There were at least six other visitors in the room, scattered about, gazing into various cases, lingering here, moving on there. From where my uncle and I stood, near the entrance where the guide had left us, the cases showed little variation in what they contained. All displayed plaster-like casts of some sort, all white and all of the same size, more or less, each bathed in a soft warm light provided by small individual lamps. We walked up to the nearest case to look more closely.
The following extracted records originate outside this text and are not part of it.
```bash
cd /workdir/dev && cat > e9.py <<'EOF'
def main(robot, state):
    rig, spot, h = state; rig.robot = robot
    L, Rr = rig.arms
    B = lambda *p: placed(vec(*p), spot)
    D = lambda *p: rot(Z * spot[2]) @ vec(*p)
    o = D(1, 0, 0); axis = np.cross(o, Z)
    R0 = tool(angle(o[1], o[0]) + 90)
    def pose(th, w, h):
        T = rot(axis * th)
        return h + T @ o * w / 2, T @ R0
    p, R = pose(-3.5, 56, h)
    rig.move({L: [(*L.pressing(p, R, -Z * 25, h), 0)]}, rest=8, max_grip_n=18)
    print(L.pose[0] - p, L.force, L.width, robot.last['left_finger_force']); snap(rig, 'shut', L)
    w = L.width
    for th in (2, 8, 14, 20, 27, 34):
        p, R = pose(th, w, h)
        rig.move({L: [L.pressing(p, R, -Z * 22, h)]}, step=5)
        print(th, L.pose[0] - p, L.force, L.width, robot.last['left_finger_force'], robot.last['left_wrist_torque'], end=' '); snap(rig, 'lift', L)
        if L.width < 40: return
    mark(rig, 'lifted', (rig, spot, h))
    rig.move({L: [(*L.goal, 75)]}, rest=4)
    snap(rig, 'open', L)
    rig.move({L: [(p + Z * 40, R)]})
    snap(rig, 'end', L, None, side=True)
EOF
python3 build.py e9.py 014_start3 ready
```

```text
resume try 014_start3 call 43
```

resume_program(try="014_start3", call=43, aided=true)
This case contained five casts of the lower portion of a face. At first glance, the casts seemed identical. Upon closer inspection, however, we saw that each displayed a distinct smile. A small plaque in soft yellow beneath each cast provided an explanation written in a graceful handwritten light blue script. My uncle smiled at the sight. I wasn’t sure, but I figured he now guessed what my secret plan or intention had been all along.
“No, none of these are what I meant,” he said, as he surveyed the case.
In my mind, this case contained what I considered gentle smiles. The plaques read: Kind Smile, Friendly Smile, Accepting Smile, Understanding Smile, and Mona Lisa Smile. My uncle just shook his head and continued on to the next case.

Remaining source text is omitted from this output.